Other Types of Treatment

Occupational Therapy

Occupational therapy can help develop ways to complete everyday tasks despite pseudobulbar affect. Occupational therapists assist with problem-solving with issues of the condition that interfere with daily activities to minimize pseudobulbar affect’s impact on daily life.

Supervised Living

In some cases, pseudobulbar affect may require those affected to move into supervised living. These facilities offer support and care that assist individuals who have difficulty effectively managing their pseudobulbar affect.

Support Groups

Support from people who understand pseudobulbar affect can also be helpful. Joining a support group provides valuable information, understanding and coping techniques.
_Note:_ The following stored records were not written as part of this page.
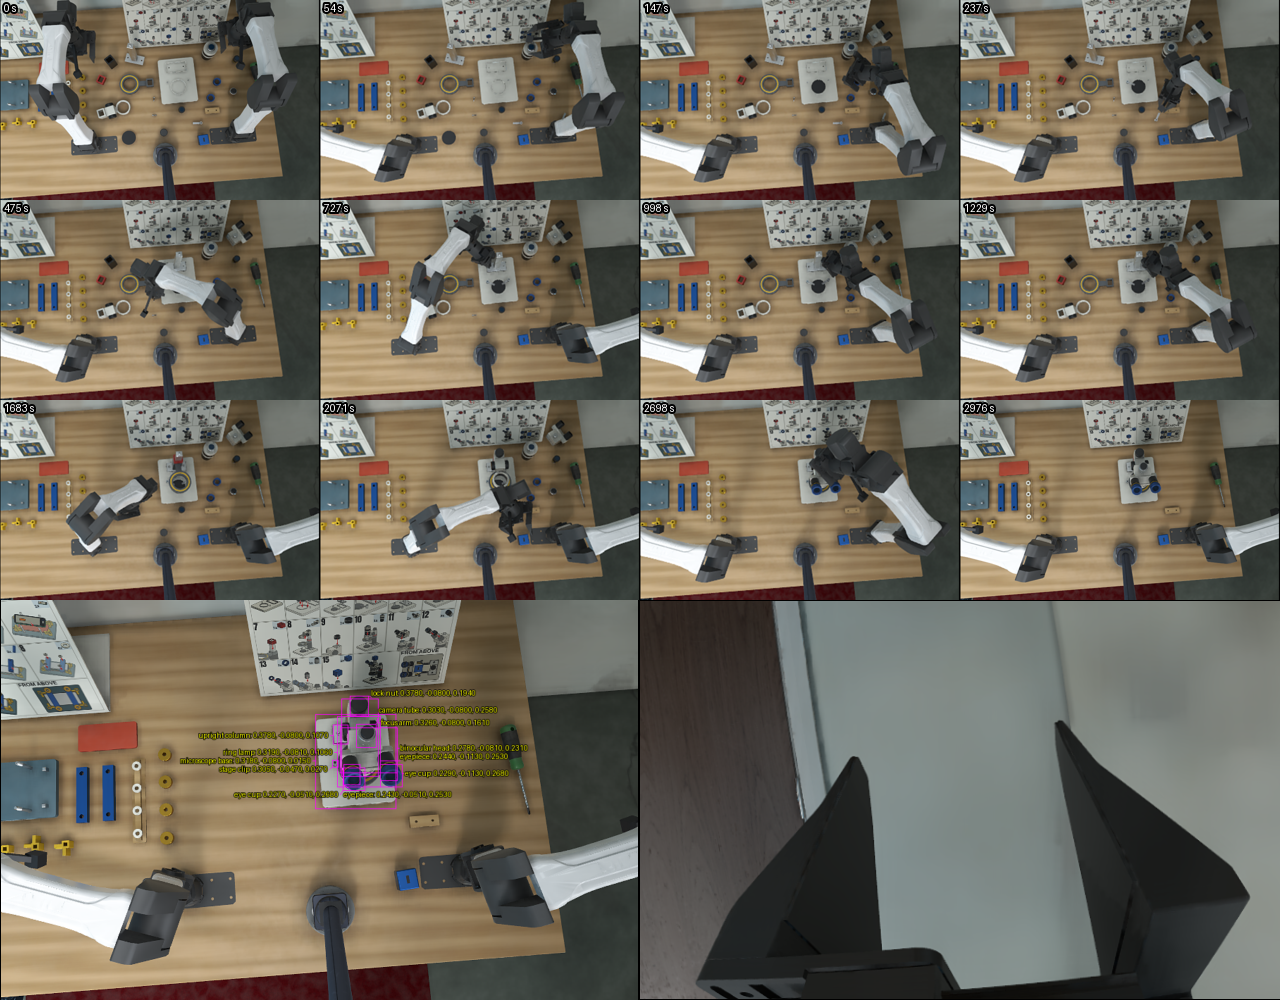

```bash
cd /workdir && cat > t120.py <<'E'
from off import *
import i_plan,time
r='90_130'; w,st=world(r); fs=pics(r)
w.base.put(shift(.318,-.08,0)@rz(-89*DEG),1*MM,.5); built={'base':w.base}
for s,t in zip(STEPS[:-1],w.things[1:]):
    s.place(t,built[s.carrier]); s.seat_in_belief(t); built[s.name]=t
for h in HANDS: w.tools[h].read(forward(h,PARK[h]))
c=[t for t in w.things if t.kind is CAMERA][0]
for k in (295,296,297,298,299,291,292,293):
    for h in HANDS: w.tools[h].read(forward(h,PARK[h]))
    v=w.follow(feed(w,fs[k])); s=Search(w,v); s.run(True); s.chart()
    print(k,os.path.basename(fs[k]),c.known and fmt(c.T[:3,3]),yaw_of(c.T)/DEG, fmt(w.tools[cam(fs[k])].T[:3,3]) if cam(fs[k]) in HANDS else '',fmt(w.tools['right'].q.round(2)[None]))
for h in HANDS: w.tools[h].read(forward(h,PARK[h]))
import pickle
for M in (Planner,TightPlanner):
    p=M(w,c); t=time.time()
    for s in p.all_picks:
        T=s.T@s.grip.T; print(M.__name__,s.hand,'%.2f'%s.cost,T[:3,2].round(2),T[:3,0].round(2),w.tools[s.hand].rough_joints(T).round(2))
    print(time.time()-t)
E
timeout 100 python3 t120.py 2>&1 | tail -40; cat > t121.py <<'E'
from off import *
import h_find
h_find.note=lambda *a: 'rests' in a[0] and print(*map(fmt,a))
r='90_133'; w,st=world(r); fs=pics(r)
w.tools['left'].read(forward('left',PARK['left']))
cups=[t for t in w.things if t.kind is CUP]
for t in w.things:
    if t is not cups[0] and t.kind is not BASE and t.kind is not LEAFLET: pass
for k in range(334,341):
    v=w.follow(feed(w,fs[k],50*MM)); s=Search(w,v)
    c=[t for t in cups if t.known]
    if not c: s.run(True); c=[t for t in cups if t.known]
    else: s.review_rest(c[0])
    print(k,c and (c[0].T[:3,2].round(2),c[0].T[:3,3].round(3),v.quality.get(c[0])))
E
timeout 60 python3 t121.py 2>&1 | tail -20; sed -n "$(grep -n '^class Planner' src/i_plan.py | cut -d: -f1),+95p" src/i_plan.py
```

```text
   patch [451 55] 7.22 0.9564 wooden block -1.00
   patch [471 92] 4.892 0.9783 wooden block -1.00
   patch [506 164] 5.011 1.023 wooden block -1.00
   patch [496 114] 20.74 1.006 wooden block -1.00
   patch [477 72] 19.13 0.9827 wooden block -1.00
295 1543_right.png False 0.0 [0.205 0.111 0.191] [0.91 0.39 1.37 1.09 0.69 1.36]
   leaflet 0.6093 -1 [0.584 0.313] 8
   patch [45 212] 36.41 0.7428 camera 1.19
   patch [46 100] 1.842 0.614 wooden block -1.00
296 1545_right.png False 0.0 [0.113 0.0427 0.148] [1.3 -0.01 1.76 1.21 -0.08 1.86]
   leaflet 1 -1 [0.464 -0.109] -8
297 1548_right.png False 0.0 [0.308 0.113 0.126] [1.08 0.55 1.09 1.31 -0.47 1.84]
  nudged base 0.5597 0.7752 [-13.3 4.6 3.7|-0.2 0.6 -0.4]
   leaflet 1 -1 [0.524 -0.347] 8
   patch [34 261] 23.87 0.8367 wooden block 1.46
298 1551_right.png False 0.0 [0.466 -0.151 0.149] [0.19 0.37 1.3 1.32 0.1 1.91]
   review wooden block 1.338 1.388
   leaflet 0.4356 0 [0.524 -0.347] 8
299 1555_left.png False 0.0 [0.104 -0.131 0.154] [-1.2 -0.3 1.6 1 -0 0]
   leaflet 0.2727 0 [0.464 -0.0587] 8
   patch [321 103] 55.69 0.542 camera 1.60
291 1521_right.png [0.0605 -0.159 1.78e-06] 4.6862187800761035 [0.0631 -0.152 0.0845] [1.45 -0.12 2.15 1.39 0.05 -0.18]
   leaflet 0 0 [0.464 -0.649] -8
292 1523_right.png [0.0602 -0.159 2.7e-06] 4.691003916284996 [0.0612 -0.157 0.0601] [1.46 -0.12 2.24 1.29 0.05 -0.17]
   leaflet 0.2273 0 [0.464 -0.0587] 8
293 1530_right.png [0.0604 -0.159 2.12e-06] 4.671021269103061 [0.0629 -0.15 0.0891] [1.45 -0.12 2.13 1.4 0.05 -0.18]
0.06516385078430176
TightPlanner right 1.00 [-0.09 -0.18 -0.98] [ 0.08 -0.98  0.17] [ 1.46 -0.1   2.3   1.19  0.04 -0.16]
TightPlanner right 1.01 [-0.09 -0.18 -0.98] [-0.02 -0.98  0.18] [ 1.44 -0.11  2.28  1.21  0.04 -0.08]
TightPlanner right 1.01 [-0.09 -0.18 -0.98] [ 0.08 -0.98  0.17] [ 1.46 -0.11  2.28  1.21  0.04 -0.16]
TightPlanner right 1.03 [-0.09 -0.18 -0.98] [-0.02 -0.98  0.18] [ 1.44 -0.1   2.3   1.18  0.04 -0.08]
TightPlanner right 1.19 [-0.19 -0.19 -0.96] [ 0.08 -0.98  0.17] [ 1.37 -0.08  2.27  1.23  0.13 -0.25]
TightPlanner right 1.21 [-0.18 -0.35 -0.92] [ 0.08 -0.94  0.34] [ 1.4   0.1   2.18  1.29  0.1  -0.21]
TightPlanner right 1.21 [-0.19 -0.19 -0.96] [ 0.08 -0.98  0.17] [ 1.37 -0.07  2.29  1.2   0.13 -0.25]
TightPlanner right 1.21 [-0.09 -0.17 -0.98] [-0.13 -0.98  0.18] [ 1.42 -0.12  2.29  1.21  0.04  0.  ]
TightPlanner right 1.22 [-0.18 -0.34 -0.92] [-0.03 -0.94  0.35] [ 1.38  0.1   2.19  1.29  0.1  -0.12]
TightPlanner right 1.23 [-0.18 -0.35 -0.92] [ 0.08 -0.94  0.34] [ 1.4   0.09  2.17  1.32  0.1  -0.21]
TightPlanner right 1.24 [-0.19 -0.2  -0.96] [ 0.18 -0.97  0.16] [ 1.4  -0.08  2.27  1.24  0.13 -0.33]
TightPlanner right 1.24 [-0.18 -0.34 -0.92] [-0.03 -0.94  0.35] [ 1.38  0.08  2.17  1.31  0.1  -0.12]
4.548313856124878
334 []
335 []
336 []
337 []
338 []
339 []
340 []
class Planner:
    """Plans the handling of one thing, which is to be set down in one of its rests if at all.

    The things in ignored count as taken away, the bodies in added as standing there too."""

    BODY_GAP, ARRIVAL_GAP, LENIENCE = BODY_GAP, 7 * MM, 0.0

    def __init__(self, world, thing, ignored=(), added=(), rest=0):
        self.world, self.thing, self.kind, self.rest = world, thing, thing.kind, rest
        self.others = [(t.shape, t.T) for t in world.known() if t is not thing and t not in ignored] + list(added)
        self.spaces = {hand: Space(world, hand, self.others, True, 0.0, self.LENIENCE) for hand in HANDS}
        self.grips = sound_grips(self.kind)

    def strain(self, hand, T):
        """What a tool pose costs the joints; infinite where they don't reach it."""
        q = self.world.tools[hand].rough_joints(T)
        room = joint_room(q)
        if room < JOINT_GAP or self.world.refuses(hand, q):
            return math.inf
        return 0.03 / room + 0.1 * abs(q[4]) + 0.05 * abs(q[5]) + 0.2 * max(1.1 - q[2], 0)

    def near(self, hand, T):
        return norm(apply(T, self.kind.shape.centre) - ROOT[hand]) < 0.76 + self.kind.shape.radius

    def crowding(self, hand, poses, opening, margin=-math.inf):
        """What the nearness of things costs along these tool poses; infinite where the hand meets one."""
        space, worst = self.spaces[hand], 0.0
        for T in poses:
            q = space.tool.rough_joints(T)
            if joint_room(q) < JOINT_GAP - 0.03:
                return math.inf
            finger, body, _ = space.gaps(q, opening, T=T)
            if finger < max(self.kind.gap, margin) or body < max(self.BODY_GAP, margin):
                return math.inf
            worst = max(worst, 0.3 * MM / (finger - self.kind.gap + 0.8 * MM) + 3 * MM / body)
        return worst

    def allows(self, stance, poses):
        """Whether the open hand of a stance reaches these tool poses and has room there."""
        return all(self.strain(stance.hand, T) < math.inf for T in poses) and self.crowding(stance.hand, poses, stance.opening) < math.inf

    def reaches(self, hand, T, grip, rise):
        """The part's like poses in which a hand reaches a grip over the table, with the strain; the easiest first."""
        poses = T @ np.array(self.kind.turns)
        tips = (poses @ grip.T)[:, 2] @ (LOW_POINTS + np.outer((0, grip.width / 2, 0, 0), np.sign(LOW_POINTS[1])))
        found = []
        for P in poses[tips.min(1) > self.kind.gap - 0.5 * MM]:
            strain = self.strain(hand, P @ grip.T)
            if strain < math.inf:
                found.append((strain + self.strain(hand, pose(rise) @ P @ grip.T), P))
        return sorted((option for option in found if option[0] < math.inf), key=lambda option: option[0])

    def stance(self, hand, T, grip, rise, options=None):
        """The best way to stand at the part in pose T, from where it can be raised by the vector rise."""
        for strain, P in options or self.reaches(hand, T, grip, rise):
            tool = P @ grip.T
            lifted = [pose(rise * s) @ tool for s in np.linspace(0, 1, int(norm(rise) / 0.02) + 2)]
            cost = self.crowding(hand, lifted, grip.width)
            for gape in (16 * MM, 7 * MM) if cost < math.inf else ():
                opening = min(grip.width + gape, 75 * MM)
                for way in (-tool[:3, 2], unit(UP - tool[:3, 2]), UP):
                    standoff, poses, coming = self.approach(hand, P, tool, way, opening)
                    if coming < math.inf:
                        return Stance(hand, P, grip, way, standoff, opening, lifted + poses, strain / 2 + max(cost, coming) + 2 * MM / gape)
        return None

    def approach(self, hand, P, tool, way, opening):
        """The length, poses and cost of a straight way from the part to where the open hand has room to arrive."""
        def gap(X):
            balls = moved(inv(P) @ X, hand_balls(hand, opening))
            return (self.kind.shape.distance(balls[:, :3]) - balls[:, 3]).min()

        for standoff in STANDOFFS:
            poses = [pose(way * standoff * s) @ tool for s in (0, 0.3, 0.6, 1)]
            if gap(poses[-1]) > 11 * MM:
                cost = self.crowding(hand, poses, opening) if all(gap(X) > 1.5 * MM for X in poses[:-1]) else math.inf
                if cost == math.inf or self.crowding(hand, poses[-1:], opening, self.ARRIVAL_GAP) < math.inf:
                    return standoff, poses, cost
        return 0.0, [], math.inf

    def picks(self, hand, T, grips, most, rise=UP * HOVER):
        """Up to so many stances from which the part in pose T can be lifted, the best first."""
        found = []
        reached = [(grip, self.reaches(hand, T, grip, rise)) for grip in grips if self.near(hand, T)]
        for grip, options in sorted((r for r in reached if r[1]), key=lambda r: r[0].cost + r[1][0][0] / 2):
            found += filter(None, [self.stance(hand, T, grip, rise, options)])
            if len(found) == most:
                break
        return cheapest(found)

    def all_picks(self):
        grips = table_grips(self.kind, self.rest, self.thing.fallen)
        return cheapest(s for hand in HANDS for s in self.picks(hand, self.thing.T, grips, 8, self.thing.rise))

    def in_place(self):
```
Treatment for the individual is important, but education is also needed for their family members so they can provide additional support.

Coping Techniques

There are some things you can try to help manage pseudobulbar affect, such as:

  • Taking slow breaths
  • Trying to relax any muscles that tense up once you have been triggered
  • Changing your body position when you are having an episode or when you think you are on the verge of crying or laughing
  • Finding a distraction by forcing yourself to think of something unrelated
  • Letting those around you know about your condition so you are less anxious if you have an episode

Pseudobulbar affect can be highly disruptive to everyday life, causing distress, embarrassment and social isolation to an individual but it does not have to be this way. Coping mechanisms and advice from your doctor may help you manage your pseudobulbar affect.